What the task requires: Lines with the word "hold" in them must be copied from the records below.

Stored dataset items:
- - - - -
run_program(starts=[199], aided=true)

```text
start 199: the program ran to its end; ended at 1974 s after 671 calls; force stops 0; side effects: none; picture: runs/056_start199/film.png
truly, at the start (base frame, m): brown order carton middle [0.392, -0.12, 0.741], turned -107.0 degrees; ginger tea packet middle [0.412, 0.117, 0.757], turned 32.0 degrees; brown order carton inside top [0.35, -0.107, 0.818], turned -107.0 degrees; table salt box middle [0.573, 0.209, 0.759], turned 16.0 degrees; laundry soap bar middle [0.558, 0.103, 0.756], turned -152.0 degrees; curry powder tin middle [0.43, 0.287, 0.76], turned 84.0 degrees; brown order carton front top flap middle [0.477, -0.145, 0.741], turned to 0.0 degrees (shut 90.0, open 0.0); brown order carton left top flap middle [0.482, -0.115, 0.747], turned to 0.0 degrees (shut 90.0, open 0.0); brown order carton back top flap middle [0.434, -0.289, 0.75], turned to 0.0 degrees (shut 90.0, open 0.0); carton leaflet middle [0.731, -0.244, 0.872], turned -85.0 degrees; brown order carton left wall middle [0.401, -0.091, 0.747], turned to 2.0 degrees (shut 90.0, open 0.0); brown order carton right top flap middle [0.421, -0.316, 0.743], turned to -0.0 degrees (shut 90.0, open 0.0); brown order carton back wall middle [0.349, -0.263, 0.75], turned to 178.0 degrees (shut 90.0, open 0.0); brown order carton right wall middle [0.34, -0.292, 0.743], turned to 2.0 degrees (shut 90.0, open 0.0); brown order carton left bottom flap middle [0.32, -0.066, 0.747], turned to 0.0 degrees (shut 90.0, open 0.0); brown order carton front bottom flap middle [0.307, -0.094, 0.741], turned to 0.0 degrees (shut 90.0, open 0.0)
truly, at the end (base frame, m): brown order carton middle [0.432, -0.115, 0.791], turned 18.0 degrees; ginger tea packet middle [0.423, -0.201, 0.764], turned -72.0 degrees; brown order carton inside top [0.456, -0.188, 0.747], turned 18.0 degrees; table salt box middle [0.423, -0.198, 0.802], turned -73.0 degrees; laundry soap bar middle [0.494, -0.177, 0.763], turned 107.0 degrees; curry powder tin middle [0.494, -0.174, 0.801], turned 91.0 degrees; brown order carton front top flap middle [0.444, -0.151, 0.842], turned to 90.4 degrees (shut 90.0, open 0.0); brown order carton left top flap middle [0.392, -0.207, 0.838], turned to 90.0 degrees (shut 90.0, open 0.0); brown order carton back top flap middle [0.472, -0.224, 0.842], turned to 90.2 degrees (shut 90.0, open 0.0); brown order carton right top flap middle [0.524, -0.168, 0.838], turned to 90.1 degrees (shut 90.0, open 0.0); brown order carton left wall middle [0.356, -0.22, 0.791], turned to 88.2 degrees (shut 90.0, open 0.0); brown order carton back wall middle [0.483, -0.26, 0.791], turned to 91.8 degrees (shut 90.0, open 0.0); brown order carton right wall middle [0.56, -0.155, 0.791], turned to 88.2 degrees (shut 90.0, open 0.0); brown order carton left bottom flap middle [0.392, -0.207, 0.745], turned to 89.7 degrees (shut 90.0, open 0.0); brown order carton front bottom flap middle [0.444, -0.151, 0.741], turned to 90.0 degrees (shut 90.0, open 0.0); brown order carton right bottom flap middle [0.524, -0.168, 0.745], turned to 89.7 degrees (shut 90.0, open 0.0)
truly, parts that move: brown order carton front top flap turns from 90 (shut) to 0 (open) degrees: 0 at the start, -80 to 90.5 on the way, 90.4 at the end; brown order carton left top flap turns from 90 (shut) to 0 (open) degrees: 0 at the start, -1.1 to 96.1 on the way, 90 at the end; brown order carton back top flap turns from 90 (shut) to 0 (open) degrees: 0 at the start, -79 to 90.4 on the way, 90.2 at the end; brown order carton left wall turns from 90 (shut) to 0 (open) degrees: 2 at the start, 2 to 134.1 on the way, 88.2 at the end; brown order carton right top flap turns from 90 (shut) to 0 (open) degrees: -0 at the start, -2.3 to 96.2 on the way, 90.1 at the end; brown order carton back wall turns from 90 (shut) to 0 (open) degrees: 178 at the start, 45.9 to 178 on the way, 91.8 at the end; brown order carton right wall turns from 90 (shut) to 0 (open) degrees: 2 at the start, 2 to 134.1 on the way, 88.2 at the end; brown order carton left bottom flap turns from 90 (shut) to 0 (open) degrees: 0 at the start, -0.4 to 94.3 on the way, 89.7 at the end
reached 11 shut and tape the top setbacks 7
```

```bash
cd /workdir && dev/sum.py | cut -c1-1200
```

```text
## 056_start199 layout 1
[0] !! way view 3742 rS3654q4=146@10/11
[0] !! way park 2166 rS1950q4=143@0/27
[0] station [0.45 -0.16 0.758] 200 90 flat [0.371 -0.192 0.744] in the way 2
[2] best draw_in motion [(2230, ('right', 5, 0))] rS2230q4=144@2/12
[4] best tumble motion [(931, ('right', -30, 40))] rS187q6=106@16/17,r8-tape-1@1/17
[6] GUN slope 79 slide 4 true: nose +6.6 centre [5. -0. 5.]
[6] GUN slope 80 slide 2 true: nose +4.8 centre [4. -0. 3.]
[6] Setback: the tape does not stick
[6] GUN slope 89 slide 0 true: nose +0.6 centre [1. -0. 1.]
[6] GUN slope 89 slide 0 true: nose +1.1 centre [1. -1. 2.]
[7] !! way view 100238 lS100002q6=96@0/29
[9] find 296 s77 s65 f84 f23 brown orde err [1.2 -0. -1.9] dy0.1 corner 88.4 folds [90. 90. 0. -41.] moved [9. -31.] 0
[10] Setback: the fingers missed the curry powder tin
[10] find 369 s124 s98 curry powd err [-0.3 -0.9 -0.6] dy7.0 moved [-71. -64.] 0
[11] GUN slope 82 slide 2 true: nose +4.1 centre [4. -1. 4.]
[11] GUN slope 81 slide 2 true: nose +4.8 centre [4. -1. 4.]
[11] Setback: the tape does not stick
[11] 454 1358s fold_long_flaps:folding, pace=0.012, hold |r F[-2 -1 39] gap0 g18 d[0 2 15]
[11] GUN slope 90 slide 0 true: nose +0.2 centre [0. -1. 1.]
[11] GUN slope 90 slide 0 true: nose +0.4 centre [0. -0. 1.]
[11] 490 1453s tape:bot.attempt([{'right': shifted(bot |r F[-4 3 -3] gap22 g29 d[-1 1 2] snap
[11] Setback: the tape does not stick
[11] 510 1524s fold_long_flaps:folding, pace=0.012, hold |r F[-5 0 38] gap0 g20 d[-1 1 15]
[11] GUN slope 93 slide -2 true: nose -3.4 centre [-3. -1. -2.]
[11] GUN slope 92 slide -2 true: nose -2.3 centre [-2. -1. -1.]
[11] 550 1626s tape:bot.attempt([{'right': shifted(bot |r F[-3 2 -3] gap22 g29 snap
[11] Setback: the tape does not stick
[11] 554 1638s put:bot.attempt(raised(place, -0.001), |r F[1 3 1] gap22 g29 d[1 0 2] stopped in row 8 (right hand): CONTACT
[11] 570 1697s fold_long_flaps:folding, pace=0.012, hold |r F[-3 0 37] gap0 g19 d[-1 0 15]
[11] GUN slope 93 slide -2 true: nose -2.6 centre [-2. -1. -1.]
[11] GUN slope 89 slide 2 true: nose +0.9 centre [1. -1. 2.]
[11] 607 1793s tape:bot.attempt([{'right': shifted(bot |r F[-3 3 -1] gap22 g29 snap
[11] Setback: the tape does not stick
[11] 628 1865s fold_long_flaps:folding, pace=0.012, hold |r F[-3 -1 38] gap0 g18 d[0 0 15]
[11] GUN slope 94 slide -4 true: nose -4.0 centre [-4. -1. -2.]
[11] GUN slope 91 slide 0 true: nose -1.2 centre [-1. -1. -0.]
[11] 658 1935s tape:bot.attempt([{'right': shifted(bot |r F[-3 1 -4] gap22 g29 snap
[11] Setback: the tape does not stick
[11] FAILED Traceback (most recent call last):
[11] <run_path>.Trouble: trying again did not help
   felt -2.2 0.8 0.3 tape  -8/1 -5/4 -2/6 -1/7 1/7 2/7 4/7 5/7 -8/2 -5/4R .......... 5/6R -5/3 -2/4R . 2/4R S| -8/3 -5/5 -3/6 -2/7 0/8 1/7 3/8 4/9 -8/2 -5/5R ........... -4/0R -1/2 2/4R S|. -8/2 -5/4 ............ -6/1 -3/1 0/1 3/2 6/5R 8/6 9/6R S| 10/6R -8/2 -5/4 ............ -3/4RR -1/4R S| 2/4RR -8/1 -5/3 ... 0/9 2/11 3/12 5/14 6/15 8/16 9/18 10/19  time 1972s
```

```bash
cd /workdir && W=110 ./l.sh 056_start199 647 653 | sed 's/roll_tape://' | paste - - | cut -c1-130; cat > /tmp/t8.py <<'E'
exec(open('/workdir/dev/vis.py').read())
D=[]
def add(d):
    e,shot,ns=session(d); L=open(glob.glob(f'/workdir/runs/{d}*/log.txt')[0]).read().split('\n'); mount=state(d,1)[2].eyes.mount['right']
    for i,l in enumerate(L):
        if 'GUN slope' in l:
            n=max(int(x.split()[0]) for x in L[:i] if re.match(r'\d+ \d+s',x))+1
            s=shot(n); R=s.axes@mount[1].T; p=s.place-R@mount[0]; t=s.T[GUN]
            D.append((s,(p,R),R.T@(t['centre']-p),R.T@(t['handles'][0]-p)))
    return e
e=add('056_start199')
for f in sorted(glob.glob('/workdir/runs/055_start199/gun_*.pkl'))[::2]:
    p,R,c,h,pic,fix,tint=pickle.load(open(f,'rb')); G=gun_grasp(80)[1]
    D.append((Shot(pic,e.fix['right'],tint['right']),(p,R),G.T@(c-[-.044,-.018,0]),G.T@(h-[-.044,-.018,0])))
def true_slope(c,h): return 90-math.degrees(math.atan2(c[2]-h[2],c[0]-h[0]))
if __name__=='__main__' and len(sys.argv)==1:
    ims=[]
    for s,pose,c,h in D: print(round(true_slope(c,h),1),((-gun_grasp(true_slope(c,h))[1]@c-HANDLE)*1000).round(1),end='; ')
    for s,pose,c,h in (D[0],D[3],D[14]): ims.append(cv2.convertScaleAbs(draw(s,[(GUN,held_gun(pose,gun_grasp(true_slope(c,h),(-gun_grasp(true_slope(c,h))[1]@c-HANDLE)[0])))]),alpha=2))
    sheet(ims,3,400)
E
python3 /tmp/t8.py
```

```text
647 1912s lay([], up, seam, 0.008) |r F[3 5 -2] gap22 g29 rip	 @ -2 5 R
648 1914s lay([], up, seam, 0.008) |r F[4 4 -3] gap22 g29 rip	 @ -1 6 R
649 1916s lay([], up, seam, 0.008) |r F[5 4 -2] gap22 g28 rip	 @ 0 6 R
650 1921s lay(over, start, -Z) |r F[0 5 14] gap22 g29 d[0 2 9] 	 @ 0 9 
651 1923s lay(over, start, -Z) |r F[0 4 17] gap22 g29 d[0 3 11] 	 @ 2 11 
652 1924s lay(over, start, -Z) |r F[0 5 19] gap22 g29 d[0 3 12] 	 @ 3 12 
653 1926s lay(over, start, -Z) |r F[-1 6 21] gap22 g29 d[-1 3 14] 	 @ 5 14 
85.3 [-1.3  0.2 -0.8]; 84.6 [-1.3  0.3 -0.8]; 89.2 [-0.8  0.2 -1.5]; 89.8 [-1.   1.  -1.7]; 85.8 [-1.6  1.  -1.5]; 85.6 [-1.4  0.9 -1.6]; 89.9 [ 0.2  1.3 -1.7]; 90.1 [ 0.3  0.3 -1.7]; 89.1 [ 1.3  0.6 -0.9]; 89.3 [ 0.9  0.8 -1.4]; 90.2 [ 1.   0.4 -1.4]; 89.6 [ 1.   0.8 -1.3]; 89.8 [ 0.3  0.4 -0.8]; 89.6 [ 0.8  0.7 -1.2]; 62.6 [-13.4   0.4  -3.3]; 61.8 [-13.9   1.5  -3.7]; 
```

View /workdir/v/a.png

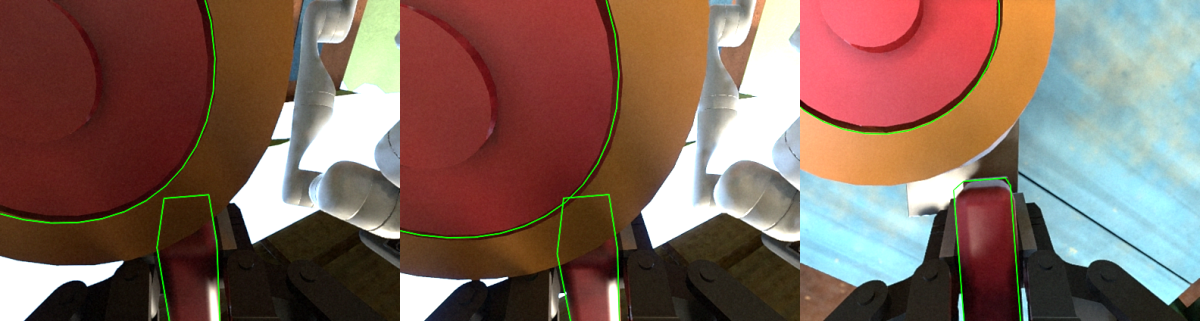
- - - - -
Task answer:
[11] 454 1358s fold_long_flaps:folding, pace=0.012, hold |r F[-2 -1 39] gap0 g18 d[0 2 15]
[11] 510 1524s fold_long_flaps:folding, pace=0.012, hold |r F[-5 0 38] gap0 g20 d[-1 1 15]
[11] 570 1697s fold_long_flaps:folding, pace=0.012, hold |r F[-3 0 37] gap0 g19 d[-1 0 15]
[11] 628 1865s fold_long_flaps:folding, pace=0.012, hold |r F[-3 -1 38] gap0 g18 d[0 0 15]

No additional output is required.